Pattern 2: BFS / Level Order
from collections import deque
def level_order(root):
if not root: return []
q, result = deque([root]), []
while q:
level = []
for _ in range(len(q)):
node = q.popleft()
level.append(node.val)
if node.left: q.append(node.left)
if node.right: q.append(node.right)
result.append(level)
return result
Use BFS for: level-order traversal, min depth, zigzag traversal, connect next pointers.
Pattern 3: Tree DP (Bottom-Up)
Many tree problems require computing a value at each node based on its children. Classic: Diameter of Binary Tree.
def diameter(root):
best = [0]
def height(node):
if not node: return 0
L, R = height(node.left), height(node.right)
best[0] = max(best[0], L + R) # path through this node
return 1 + max(L, R)
height(root)
return best[0]
Pattern: return something to parent (height/gain/value), update a global answer at each node. Used for: diameter, max path sum, camera placement, rob houses on tree.
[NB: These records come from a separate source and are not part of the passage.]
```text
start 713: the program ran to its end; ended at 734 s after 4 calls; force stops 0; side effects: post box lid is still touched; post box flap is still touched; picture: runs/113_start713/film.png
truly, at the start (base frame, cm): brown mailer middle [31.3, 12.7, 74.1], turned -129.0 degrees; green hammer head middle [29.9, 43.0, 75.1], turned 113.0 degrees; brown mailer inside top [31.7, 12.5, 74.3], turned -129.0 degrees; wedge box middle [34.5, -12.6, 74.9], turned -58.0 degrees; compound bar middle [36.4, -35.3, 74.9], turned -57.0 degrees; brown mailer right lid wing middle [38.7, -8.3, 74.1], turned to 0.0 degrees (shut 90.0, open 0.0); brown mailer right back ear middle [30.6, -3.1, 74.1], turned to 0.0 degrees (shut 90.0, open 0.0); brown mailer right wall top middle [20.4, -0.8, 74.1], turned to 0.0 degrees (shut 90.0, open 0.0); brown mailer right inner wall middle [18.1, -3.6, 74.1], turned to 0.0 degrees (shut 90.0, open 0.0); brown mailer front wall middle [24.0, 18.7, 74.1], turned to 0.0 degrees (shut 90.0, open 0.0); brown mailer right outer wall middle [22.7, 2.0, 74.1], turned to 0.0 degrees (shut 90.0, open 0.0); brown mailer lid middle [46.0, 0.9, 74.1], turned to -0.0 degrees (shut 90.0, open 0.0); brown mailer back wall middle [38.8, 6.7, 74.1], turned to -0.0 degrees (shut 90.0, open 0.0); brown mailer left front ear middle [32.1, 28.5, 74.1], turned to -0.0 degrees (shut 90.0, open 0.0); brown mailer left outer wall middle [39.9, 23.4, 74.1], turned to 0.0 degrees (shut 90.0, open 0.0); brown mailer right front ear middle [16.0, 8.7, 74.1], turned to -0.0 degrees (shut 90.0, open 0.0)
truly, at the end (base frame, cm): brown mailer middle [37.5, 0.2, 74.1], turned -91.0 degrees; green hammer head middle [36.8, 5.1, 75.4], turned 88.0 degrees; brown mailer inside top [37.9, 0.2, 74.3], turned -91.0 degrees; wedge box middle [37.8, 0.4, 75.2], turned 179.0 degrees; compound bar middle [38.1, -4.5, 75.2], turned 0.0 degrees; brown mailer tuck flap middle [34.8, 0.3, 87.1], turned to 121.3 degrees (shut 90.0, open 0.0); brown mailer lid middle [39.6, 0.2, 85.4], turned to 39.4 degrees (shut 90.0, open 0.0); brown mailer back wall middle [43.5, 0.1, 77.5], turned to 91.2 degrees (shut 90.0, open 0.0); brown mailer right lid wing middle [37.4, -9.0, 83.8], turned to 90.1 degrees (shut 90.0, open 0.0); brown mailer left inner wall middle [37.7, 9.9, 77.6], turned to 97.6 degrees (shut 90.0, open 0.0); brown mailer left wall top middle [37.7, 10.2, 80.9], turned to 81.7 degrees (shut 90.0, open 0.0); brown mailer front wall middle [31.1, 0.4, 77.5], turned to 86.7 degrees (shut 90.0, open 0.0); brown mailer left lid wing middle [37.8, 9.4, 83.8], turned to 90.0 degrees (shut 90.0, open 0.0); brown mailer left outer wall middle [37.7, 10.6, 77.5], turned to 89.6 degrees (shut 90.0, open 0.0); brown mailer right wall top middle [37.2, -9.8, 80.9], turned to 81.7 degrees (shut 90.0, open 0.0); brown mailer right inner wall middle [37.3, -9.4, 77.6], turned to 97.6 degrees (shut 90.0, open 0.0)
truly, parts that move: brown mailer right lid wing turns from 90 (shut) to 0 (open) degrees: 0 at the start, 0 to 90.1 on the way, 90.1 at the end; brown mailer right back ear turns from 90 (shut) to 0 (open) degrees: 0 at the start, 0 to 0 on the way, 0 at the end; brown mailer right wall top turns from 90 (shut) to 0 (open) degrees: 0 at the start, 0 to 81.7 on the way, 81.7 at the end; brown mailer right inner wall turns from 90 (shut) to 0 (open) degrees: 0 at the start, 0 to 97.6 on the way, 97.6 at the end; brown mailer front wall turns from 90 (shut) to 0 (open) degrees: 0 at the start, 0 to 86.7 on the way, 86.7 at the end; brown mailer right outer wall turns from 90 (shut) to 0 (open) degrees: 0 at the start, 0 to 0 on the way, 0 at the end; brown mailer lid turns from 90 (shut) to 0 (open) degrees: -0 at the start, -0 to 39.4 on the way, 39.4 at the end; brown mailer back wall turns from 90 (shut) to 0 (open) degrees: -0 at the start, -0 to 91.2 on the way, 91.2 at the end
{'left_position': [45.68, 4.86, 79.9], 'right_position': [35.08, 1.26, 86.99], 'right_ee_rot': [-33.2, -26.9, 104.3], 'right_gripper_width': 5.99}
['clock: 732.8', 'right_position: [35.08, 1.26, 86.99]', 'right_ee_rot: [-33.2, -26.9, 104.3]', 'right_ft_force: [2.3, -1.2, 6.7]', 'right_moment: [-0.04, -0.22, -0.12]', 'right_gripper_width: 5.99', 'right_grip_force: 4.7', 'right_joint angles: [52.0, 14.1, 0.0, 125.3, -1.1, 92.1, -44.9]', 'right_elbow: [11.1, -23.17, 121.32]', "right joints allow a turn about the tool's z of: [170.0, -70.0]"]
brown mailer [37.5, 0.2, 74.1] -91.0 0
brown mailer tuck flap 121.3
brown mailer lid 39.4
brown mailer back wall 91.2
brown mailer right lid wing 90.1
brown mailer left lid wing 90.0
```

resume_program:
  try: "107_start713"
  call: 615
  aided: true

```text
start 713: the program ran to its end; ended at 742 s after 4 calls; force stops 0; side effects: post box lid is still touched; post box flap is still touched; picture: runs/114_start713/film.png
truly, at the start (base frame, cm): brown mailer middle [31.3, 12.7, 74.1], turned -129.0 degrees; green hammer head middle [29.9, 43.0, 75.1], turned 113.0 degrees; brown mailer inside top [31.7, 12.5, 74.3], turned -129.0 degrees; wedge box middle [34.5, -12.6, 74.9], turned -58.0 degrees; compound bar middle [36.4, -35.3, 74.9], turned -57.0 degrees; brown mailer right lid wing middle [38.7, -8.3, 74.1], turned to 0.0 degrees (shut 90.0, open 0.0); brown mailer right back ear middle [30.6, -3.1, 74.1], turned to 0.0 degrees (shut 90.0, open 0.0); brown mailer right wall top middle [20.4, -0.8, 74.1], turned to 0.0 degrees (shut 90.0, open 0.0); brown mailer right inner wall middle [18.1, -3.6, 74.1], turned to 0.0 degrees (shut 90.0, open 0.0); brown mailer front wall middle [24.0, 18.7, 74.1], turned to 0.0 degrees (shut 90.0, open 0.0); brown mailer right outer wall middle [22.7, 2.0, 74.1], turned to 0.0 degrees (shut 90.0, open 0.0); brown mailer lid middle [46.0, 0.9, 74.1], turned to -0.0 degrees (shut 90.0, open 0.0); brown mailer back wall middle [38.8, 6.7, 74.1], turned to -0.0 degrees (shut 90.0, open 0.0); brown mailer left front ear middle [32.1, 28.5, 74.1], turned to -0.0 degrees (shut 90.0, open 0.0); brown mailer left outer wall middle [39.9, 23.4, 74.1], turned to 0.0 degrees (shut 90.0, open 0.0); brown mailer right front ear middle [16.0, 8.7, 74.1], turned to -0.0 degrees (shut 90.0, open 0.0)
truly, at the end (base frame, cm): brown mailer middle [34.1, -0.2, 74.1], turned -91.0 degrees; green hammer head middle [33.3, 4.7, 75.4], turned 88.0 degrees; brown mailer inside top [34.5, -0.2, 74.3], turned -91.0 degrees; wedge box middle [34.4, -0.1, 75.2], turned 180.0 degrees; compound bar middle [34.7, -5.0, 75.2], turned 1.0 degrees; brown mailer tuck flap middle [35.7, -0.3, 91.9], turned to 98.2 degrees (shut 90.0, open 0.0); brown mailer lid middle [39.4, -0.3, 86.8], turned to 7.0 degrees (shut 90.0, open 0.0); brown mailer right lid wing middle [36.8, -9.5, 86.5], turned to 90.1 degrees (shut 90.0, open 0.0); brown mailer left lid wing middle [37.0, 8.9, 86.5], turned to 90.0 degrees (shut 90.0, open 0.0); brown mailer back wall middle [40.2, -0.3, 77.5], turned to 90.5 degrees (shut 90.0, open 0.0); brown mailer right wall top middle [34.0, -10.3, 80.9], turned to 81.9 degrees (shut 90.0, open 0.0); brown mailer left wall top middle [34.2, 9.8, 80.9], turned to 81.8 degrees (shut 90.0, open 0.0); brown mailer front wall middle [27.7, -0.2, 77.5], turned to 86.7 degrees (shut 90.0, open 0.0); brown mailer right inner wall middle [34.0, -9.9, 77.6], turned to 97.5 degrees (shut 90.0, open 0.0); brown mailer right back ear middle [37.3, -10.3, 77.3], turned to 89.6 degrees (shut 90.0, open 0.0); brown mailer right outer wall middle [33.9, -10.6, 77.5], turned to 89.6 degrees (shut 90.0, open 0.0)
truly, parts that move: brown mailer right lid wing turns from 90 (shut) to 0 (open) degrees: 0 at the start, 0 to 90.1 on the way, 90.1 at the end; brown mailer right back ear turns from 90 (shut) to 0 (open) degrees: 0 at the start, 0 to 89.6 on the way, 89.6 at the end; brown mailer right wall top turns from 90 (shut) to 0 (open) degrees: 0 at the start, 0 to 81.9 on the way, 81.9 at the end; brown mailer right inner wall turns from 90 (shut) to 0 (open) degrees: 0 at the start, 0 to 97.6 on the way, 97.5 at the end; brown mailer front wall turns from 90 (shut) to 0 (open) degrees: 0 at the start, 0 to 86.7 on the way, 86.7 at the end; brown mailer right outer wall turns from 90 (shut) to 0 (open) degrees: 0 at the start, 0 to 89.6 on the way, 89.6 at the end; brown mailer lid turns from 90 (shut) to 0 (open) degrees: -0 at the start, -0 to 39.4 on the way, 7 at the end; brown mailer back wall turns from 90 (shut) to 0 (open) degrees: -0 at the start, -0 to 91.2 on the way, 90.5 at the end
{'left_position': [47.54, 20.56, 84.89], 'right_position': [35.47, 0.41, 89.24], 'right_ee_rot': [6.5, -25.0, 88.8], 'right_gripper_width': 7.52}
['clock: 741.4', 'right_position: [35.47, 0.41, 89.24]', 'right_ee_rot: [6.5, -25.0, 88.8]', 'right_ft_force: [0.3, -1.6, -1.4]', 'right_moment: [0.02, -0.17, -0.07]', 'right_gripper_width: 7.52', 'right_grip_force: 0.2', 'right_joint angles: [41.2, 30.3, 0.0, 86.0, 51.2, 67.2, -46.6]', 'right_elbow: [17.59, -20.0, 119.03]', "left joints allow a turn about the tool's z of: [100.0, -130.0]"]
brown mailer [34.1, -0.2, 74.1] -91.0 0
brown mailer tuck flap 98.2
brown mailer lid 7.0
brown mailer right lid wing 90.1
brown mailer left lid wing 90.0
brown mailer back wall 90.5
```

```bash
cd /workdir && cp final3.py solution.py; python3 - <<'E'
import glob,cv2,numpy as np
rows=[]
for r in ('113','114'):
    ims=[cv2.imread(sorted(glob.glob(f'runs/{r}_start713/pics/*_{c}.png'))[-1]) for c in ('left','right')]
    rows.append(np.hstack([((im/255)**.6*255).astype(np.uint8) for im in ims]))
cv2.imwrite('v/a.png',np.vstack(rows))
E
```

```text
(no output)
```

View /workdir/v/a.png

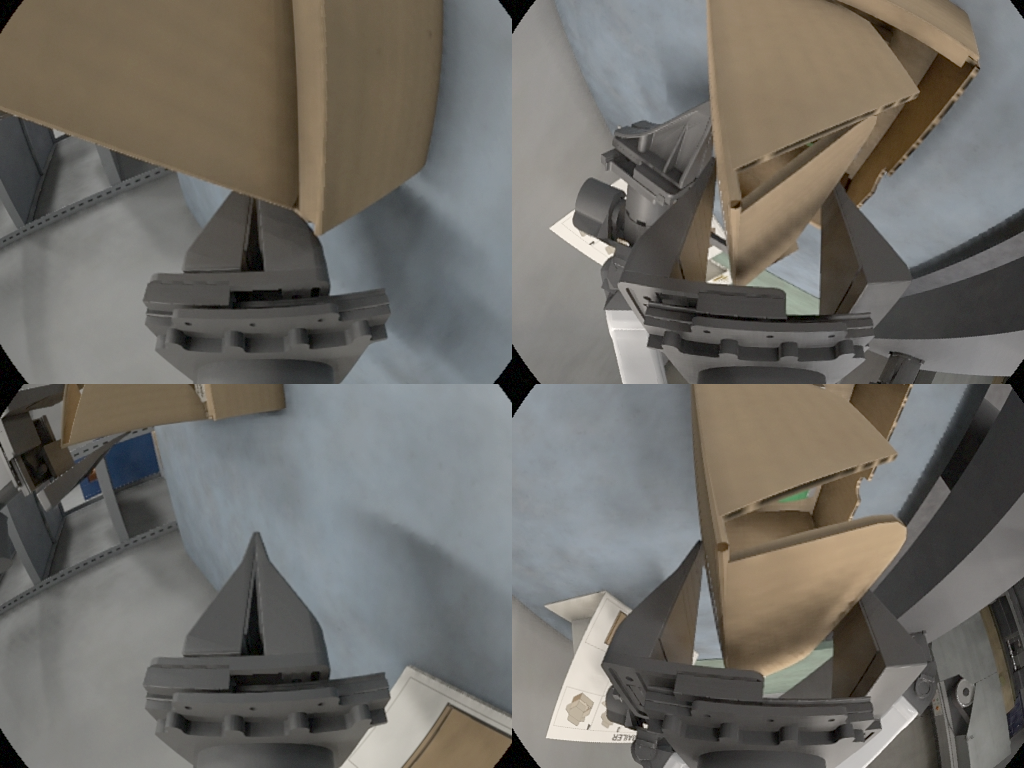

Pattern 4: Lowest Common Ancestor (LCA)
def lca(root, p, q):
if not root or root == p or root == q: return root
left = lca(root.left, p, q)
right = lca(root.right, p, q)
if left and right: return root # p and q on different sides
return left or right
For BST: if both p,q < root go left; if both > root go right; else root is LCA. O(log N) for balanced BST.
Pattern 5: BST Operations
- Search: O(h) — go left if val < root, right if val > root
- Insert: same as search until null, then create node
- Delete: (1) leaf: just remove; (2) one child: replace with child; (3) two children: replace with inorder successor (leftmost node in right subtree)
- Validate BST: pass min/max bounds down. At each node: val must be in (min, max). Left subtree max = current val; right subtree min = current val.
Pattern 6: Serialize / Deserialize
def serialize(root):
if not root: return 'N,'
return str(root.val) + ',' + serialize(root.left) + serialize(root.right)
def deserialize(data):
vals = iter(data.split(','))
def build():
v = next(vals)
if v == 'N': return None
node = TreeNode(int(v))
node.left, node.right = build(), build()
return node
return build()
Pattern 7: Path Problems
- Path sum: DFS with remaining target; return True when leaf reached with target=0
- All root-to-leaf paths: DFS with current path list; copy at leaf
- Max path sum: Tree DP — at each node, max gain from left/right subtrees (take max with 0 to skip negative branches)
Interview Tips
- Always handle the null base case first.
- Recursive DFS is clean for tree DP; iterative is needed if stack overflow is a concern (N=10^5).
- For BST problems, use the sorted inorder property as the primary insight.
- When the answer spans across two subtrees, track a global variable updated at each node.